Introduction to Algorithms and Machine Learning
Introduction to Algorithms and Machine Learning
Justin Skycak's Introduction to Algorithms and Machine Learning: from Sorting to Strategic Agents is a 424-page exercise-driven curriculum built out of Math Academy's Eurisko sequence. It is not written like a survey text that explains ideas from a safe distance. It is written like a training ground. The student is expected to code everything from scratch, test aggressively, debug alone before asking for help, and climb from elementary programming exercises to game-playing agents without outsourcing the machinery to libraries. The book's claim is not merely that algorithms and machine learning are learnable. It is that they become learnable fastest when the abstractions are earned by implementation.
The opening chapters make that standard explicit. Part I starts with short coding drills, number-base conversion, recursive sequences, Monte Carlo coin-flip simulation, roulette-wheel selection, and Cartesian products. These are not glamorous topics, but the point is foundational fluency: loops, conditionals, arrays, recursion, testing, and the habit of turning a verbal procedure into code. The debugging advice in the first chapter is part of the book's real spine. Print everything. Find the first discrepancy. Use Google. Do not ask for help before making a serious effort to isolate the bug. Technical self-sufficiency is treated as something trainable.
Part II turns that baseline into algorithmic thinking. The student moves through brute-force search, backtracking via magic squares, bisection and Newton-Raphson root finding, single-variable and multivariable gradient descent, and then the classic sorting families from selection sort through merge sort and quicksort. The sequence matters. Search, optimization, and sorting are introduced not as separate textbook units but as related ways of navigating possibility spaces more intelligently.
Part III is where the book broadens from procedures to reusable structures. Matrix arithmetic and reduced row echelon form become code, not just notation. Then come simulation-heavy chapters like Euler estimation, the SIR disease model, and Hodgkin-Huxley neurons; practical data structures like hash tables; and the simplex method for constrained optimization. This middle section shows that "algorithms and machine learning" is the wrong narrow label for the book. It is really a broader computational-mathematical apprenticeship.

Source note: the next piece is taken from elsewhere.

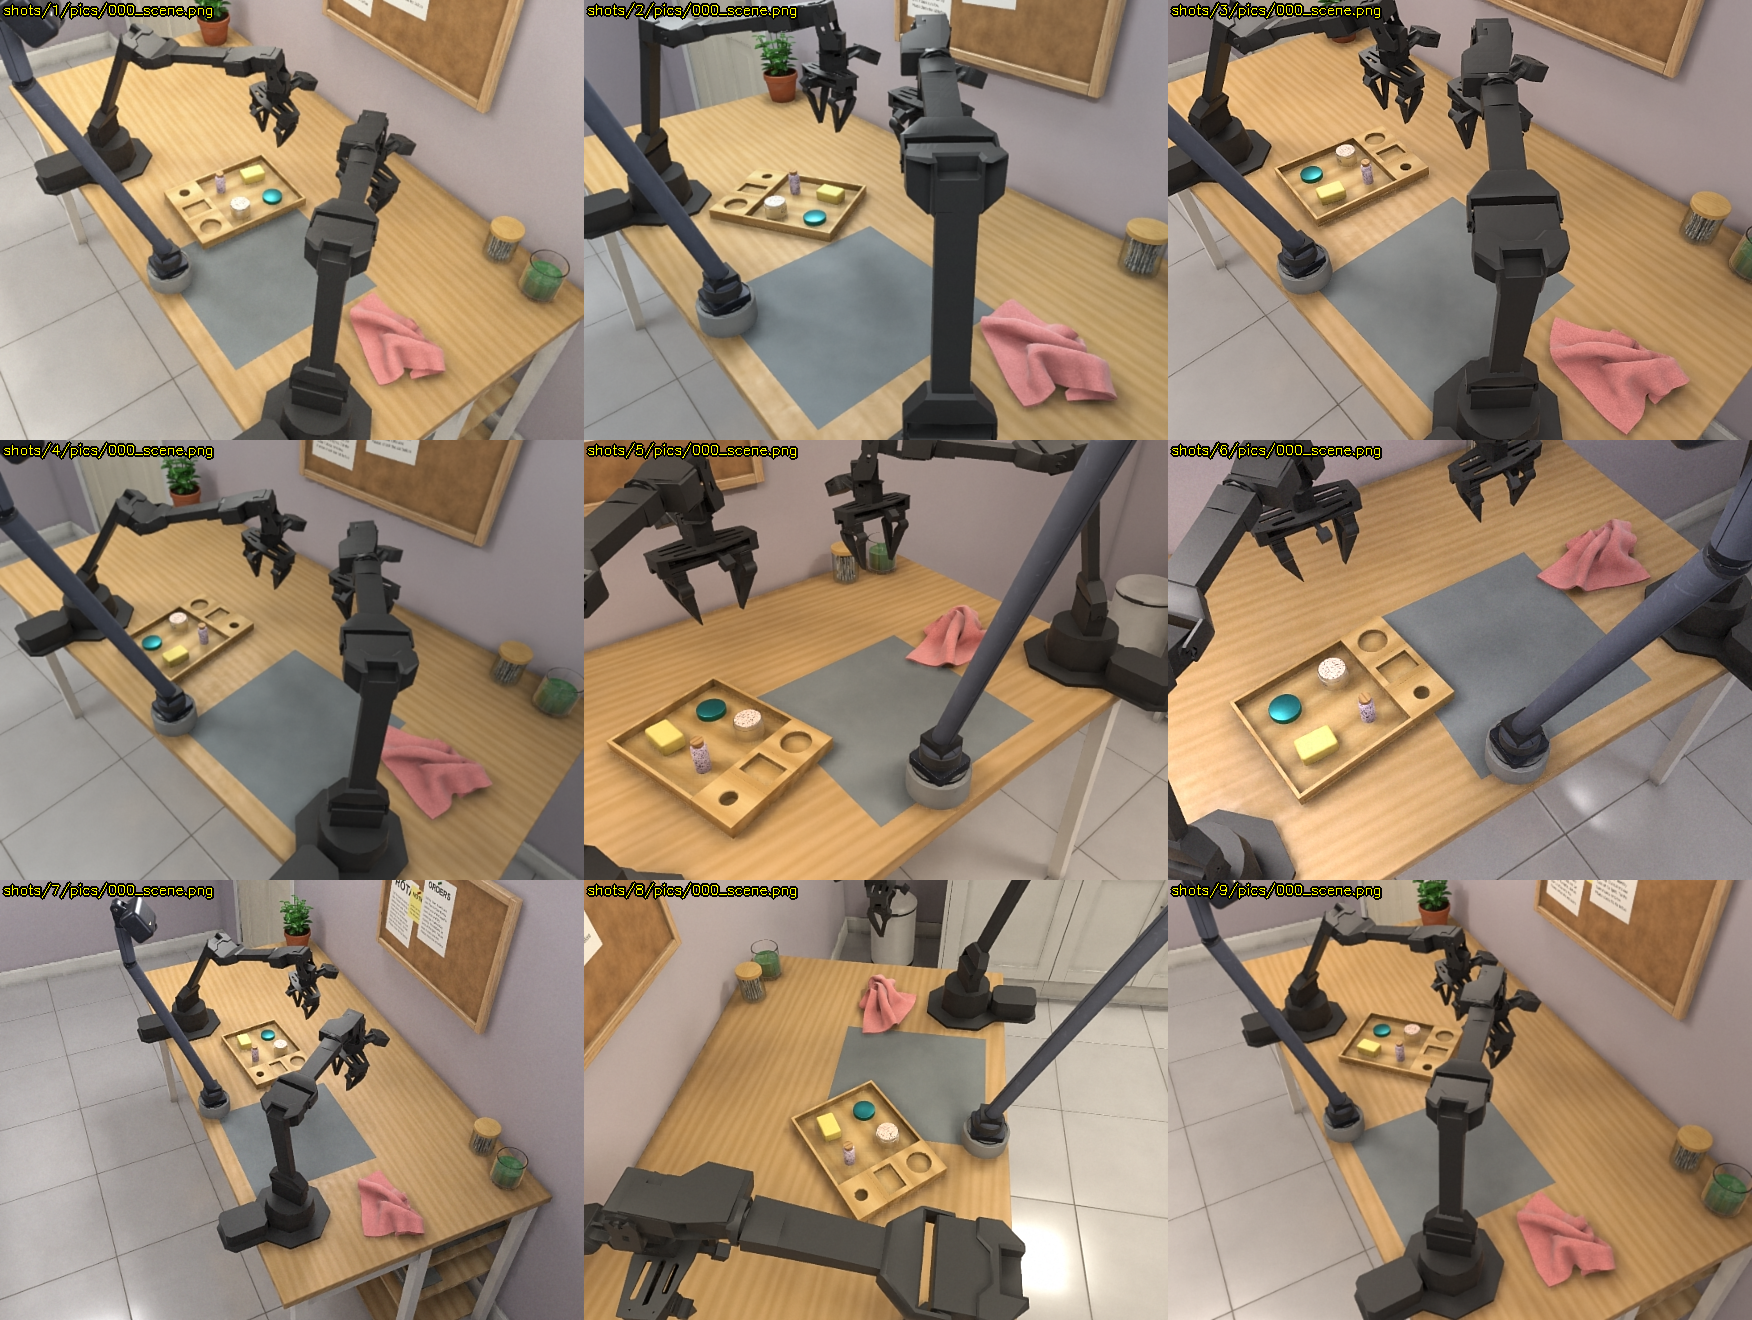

Part IV is the main machine-learning block, and it is notably concrete. Regression is built first through the pseudoinverse: linear, polynomial, multiple linear, power, exponential, and logistic forms. Then the book slows down and teaches overfitting, underfitting, cross-validation, and the bias-variance tradeoff before moving into regression via gradient descent, multiple regression with interaction terms, k-nearest neighbors, and Naive Bayes. The important thing is not just the model list. It is the framing: machine learning is a pile of understandable pieces, each with assumptions, failure modes, and implementation details. The book keeps forcing the student to verify models with plots, residual thinking, and cross-validation instead of equating "fit" with "looks plausible."
Part V pushes into graphs and modern model structure. Breadth-first and depth-first traversal, shortest paths in unweighted and weighted graphs, decision trees, neural-network regressors, and backpropagation form a clean escalation from explicit symbolic procedures toward layered learned models. Decision trees receive a surprisingly long treatment, which fits the book's general style: it likes transparent models whose structure can be inspected before it moves on to less transparent ones like neural nets.
Part VI is what gives the book its real personality. Instead of ending with neural nets as a generic ML finale, it turns toward games. The student builds canonical and reduced tic-tac-toe game trees, learns minimax, handles search-depth limits and heuristic evaluation in Connect Four, and then arrives at Blondie24 and neuroevolution. The final movement is important because it shows two different routes to strategic intelligence: explicit search with hand-built evaluation logic, and learned evaluators evolved through competition. That makes the subtitle feel earned. The book truly goes from sorting to strategic agents.
Across the whole book, the recurring pedagogical message is that implementation depth dissolves mystique. Matrices are less magical once you code them. Regression is less magical once you derive and fit it yourself. Neural networks are less magical once you compute forward passes and backpropagation by hand. Even strategic agents become less magical once you build the game tree, label the outcomes, and then watch learned evaluation functions take over where exhaustive search becomes too expensive.
Worth coming back to: the book's deepest contribution is not any single algorithm. It is the continuity it builds between basic coding drills, mathematical modeling, machine learning, and game-playing AI. Skycak makes them feel like one long staircase rather than separate domains.